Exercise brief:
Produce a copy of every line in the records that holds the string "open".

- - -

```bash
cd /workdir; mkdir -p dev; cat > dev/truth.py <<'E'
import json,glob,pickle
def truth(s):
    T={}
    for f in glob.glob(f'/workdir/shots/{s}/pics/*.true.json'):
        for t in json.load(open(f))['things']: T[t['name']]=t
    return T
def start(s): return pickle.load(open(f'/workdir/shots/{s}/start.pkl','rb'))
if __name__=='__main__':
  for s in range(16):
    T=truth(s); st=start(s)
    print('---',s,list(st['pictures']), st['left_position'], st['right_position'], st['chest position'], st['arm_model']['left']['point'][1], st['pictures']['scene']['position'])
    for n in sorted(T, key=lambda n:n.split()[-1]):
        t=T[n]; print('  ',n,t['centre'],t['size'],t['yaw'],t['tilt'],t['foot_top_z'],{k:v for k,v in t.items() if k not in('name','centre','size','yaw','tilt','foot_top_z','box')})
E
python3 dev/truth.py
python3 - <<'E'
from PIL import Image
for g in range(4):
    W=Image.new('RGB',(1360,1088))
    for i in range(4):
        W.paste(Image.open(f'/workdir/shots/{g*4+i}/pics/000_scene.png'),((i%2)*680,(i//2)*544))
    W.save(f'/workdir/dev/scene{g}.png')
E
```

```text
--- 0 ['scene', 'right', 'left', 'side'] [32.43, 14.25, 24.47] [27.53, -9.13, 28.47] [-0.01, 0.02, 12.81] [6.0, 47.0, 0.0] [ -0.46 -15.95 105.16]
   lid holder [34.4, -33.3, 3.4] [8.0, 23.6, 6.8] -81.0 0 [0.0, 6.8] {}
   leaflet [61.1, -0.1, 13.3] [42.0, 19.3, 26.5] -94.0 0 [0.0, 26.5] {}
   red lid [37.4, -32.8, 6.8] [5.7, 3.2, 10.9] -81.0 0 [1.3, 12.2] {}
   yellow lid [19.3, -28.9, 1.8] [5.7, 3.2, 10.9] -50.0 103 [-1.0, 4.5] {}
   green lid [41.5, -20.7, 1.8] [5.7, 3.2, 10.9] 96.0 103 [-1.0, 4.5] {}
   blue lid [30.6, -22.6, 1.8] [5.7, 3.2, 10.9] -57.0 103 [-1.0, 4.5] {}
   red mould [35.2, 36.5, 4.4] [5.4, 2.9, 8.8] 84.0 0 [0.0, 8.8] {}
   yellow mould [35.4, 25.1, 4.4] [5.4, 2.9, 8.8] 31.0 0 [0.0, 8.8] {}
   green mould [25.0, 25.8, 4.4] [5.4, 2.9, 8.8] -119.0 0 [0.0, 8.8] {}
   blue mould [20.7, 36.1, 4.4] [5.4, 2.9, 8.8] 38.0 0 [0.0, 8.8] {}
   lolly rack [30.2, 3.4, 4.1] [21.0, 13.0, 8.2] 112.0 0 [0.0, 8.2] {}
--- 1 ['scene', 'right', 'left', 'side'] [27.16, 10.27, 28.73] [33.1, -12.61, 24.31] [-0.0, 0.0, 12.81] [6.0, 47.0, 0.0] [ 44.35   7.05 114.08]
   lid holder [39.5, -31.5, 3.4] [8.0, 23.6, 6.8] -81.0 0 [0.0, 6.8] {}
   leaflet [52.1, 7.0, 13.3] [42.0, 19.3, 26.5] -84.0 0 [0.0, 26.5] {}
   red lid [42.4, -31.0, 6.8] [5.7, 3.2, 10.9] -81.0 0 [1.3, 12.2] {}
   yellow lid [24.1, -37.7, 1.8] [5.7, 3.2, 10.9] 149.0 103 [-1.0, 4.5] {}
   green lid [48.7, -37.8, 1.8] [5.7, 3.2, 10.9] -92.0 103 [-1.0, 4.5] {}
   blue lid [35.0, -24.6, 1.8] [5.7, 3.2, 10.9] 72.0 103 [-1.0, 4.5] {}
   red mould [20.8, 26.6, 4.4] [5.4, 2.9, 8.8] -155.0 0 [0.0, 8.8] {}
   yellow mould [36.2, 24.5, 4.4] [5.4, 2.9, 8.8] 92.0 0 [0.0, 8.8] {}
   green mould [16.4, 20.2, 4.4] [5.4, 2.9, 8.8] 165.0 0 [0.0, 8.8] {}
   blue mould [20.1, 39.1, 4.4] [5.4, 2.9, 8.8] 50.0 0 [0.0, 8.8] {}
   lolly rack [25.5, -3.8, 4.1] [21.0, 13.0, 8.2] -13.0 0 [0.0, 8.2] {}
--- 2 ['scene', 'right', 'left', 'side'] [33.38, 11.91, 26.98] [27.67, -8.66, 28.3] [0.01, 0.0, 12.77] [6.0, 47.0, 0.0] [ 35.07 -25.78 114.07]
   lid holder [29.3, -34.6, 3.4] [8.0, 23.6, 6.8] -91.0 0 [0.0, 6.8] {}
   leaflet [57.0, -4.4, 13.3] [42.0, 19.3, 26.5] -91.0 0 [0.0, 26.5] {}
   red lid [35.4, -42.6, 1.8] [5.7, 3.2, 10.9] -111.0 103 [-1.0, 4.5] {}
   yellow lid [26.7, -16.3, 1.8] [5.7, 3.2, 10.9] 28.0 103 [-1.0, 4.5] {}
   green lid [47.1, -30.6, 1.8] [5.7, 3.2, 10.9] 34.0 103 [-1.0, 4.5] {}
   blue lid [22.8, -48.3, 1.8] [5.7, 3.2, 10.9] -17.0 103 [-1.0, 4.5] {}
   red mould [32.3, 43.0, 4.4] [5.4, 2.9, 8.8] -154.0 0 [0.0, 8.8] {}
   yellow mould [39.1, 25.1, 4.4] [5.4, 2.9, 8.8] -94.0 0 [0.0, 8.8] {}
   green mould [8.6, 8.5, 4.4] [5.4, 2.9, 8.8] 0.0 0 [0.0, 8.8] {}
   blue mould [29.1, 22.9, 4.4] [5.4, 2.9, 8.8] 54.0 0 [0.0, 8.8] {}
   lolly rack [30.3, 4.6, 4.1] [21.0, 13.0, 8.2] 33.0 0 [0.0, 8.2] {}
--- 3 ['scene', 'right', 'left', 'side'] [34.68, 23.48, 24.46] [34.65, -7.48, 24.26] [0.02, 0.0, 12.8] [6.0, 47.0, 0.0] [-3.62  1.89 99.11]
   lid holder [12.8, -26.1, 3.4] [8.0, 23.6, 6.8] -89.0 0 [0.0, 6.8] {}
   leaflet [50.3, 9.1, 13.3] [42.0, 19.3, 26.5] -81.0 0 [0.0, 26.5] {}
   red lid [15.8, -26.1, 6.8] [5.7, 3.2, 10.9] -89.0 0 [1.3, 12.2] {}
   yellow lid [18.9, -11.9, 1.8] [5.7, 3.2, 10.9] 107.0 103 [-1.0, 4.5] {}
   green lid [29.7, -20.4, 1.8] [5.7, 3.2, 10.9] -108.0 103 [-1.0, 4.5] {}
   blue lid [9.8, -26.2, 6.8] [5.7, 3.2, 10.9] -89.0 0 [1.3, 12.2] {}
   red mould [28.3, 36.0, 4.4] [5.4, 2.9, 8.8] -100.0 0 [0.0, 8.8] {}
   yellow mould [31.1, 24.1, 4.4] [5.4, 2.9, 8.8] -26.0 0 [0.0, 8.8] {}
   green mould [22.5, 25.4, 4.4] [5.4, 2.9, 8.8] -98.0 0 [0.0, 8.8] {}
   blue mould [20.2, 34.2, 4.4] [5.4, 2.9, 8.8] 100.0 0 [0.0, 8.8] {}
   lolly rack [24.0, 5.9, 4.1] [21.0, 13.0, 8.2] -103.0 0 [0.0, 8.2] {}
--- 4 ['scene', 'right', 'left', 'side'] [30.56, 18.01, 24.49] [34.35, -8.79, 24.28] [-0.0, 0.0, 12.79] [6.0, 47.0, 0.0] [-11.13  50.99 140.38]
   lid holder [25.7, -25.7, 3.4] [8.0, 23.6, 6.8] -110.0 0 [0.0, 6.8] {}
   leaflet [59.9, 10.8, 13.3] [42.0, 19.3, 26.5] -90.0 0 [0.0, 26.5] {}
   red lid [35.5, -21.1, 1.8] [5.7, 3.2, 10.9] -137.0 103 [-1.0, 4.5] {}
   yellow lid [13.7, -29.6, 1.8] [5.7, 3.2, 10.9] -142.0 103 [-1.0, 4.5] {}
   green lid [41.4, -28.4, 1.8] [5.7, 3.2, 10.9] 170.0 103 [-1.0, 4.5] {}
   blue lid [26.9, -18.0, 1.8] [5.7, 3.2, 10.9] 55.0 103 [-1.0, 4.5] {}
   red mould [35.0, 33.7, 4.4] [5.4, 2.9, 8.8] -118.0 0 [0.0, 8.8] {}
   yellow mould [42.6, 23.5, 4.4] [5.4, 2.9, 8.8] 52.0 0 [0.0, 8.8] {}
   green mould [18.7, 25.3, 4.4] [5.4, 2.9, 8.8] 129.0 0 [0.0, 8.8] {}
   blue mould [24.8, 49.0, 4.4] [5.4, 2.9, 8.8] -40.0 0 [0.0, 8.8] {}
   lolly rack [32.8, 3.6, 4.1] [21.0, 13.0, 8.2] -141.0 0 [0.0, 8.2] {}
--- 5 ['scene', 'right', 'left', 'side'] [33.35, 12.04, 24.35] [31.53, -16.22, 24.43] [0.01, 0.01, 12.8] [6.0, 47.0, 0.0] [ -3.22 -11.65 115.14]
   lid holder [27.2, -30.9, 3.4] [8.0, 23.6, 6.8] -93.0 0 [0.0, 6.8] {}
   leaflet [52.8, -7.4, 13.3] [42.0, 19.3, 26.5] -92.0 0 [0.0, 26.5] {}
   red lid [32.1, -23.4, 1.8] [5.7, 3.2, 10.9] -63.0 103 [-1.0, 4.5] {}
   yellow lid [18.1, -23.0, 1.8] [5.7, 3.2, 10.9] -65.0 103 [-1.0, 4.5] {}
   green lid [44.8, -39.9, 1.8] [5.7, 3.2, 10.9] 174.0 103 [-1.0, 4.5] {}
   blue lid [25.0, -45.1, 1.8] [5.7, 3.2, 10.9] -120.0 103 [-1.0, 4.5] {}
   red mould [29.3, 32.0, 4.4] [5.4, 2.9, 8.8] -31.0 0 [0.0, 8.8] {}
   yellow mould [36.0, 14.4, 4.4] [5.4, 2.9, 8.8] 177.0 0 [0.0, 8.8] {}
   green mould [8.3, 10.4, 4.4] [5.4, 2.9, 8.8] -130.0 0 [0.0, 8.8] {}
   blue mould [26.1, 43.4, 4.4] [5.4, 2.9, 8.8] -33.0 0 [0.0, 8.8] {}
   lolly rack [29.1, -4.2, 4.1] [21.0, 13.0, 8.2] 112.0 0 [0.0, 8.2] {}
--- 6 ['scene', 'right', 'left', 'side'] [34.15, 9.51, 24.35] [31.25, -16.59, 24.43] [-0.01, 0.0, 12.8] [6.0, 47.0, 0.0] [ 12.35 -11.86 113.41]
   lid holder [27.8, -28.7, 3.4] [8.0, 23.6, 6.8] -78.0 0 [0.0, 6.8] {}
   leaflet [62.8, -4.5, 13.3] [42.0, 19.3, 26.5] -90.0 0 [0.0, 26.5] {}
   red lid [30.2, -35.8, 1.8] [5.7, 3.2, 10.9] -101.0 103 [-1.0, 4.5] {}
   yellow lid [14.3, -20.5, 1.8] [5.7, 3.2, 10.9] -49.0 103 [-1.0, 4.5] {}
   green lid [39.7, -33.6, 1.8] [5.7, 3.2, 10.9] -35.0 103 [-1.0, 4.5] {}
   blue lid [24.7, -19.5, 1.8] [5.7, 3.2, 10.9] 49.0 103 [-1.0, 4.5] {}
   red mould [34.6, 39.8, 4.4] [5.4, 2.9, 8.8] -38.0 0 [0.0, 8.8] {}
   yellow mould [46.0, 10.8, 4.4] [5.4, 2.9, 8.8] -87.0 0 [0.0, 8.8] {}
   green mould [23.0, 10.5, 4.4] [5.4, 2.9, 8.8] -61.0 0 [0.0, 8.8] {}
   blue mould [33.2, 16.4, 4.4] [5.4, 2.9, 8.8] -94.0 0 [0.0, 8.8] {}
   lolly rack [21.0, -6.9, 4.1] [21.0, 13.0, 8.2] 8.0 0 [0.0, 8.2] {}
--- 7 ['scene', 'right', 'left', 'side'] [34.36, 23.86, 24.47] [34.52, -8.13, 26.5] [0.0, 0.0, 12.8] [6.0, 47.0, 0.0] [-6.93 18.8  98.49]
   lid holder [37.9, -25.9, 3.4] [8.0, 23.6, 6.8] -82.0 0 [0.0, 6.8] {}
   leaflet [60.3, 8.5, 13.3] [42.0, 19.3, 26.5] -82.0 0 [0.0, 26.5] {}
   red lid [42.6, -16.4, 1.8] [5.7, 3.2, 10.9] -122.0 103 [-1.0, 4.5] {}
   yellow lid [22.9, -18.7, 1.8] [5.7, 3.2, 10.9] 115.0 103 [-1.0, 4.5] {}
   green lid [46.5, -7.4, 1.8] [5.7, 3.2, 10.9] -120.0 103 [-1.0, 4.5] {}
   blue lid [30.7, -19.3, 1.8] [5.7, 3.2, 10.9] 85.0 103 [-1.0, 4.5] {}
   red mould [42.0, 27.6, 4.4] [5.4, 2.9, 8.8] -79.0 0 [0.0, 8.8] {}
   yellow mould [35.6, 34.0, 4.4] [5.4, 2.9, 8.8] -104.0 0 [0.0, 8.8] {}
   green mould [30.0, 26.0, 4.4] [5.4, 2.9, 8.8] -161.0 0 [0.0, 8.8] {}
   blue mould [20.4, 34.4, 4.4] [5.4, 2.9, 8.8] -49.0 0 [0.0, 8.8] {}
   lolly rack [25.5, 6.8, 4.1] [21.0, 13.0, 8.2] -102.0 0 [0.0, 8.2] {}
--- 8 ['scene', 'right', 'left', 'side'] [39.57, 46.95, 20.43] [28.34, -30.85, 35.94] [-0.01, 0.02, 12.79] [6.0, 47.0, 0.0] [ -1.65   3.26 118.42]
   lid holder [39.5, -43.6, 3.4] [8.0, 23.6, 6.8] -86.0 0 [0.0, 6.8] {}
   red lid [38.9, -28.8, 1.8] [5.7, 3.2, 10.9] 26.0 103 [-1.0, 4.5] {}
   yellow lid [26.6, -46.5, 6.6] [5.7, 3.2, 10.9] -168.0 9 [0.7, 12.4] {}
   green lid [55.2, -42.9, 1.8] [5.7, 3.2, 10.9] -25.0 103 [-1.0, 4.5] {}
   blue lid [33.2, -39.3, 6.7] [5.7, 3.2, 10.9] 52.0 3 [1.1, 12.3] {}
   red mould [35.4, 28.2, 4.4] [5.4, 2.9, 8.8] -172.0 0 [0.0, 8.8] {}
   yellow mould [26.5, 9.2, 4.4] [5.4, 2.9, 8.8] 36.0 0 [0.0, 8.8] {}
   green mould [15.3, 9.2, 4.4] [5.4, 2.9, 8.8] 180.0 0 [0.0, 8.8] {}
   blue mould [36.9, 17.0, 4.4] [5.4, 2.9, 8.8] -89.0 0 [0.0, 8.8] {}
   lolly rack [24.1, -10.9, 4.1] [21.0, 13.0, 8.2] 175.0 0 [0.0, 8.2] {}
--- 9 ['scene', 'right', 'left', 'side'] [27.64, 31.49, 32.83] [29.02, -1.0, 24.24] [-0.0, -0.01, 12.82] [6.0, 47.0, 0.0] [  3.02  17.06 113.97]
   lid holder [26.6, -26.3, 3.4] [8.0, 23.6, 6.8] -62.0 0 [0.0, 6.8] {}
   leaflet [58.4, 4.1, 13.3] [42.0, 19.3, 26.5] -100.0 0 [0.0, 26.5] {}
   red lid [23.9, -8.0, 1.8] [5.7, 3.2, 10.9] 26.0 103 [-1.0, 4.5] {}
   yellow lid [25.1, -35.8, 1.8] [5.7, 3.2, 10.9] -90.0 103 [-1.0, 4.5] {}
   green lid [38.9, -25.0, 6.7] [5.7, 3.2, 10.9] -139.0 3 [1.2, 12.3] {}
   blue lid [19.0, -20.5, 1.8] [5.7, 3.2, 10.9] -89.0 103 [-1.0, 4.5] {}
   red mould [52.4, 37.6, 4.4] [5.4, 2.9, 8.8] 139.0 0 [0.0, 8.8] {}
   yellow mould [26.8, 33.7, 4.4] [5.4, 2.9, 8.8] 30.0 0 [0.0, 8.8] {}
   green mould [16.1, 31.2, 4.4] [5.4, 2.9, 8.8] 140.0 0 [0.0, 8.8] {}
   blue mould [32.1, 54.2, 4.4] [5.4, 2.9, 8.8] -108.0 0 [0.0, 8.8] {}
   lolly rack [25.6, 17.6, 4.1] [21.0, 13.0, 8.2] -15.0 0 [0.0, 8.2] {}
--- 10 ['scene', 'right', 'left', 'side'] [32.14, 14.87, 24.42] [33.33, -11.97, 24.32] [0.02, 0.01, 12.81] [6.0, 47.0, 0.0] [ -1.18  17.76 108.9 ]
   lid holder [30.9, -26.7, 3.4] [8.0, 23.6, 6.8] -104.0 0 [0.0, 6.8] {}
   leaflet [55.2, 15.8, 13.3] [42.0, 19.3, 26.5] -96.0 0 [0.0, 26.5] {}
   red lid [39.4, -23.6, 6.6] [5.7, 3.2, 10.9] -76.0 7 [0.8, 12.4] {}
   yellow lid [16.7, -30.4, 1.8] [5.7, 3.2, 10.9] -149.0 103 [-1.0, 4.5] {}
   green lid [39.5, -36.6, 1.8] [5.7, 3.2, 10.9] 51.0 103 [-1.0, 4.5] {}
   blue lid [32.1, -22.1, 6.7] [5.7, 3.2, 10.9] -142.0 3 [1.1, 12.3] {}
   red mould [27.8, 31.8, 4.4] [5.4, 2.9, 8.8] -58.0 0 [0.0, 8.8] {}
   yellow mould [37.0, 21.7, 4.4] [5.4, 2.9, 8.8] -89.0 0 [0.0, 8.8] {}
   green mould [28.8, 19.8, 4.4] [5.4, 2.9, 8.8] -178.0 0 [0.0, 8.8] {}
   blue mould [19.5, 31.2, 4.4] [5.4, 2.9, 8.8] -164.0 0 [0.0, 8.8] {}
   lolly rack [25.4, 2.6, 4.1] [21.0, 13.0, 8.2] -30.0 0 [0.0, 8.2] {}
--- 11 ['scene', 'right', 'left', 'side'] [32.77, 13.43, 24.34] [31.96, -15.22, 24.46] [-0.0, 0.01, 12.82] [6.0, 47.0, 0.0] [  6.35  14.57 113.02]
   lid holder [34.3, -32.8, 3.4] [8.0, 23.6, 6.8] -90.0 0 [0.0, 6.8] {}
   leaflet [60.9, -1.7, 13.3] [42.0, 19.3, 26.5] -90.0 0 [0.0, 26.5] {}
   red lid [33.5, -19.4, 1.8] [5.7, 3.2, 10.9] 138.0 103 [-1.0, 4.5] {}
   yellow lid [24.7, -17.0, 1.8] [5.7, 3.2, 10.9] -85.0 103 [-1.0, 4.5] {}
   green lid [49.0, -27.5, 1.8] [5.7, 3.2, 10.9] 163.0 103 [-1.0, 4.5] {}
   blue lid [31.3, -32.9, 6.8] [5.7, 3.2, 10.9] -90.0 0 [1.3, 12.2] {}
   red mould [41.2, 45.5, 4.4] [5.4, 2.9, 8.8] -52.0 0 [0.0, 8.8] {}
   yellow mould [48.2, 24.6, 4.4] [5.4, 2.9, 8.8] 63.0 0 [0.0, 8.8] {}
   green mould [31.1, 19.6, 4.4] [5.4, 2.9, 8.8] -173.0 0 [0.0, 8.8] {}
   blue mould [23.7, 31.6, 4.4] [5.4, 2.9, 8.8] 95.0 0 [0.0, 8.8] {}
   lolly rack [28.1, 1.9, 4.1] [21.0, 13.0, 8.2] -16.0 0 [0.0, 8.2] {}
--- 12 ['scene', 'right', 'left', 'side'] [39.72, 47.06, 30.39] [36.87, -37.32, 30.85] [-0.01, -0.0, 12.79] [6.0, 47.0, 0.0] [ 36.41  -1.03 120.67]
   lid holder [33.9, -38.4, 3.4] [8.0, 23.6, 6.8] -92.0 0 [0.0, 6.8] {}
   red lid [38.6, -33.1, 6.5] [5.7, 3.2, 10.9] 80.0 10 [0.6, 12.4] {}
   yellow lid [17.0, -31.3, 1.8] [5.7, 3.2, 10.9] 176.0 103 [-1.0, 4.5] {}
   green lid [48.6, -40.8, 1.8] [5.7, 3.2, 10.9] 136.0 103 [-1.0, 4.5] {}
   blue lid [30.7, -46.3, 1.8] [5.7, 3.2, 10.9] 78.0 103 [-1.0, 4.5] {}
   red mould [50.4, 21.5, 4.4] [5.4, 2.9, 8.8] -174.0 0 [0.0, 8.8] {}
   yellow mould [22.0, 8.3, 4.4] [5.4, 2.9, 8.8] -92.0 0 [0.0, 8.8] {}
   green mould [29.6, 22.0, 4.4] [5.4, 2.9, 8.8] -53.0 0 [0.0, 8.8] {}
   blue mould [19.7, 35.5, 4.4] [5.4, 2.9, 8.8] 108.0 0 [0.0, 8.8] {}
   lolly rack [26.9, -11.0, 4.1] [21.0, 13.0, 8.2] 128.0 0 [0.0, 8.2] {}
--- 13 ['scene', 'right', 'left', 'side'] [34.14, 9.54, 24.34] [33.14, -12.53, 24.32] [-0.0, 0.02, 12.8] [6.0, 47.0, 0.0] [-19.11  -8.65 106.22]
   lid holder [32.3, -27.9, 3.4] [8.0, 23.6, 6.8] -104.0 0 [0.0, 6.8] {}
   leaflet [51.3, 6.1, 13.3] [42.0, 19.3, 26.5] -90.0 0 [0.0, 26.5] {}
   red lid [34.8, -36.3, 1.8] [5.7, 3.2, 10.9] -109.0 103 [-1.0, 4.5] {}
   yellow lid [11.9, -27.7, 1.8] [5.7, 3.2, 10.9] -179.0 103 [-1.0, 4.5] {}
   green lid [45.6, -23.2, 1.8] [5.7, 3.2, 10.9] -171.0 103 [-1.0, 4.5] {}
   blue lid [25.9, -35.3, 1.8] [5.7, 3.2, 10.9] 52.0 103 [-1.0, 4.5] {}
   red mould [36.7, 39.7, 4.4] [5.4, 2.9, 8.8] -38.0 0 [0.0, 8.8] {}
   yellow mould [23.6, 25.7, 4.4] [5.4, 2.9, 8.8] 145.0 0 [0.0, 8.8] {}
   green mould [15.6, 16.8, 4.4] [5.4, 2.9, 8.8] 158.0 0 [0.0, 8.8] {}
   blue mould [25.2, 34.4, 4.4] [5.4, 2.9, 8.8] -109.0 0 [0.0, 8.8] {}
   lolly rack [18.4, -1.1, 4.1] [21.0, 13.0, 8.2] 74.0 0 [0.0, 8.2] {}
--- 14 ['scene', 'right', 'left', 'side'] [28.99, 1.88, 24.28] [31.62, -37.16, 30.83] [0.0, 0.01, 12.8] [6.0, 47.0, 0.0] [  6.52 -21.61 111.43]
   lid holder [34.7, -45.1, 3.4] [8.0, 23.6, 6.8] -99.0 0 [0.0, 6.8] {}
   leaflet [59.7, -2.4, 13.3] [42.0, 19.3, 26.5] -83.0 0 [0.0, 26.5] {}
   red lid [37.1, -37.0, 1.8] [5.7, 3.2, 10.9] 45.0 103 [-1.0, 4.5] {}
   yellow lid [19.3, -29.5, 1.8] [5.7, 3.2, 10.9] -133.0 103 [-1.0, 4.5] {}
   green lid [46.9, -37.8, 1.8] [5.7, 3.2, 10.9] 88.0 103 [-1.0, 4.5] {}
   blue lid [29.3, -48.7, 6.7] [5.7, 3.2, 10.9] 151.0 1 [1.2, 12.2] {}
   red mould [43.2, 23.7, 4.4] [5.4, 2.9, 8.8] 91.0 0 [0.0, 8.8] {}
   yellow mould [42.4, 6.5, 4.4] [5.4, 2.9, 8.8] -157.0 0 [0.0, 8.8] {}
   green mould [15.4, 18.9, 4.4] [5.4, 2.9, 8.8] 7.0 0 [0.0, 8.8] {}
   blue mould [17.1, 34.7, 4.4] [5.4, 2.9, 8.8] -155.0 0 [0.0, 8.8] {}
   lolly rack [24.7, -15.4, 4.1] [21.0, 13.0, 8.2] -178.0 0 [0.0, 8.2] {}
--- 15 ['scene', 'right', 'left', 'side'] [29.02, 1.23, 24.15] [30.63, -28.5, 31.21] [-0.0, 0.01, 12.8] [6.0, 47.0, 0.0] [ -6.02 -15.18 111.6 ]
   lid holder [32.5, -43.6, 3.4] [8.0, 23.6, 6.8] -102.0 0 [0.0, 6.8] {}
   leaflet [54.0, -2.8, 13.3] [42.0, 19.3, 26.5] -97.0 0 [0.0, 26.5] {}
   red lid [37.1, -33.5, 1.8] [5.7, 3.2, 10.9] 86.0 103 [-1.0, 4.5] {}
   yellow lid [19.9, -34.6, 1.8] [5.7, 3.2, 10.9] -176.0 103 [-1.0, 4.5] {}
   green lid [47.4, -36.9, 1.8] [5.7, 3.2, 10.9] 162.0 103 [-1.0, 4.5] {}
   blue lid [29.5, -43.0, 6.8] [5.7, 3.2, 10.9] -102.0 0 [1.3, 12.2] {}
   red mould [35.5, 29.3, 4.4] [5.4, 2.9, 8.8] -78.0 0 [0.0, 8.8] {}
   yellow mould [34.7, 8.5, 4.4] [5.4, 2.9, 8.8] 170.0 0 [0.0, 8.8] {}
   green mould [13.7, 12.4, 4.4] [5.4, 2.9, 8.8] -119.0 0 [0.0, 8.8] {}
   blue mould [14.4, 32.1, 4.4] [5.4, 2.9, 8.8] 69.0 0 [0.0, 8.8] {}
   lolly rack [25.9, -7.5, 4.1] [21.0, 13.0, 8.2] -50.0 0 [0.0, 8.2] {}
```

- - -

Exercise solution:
        for t in json.load(open(f))['things']: T[t['name']]=t
def start(s): return pickle.load(open(f'/workdir/shots/{s}/start.pkl','rb'))
        W.paste(Image.open(f'/workdir/shots/{g*4+i}/pics/000_scene.png'),((i%2)*680,(i//2)*544))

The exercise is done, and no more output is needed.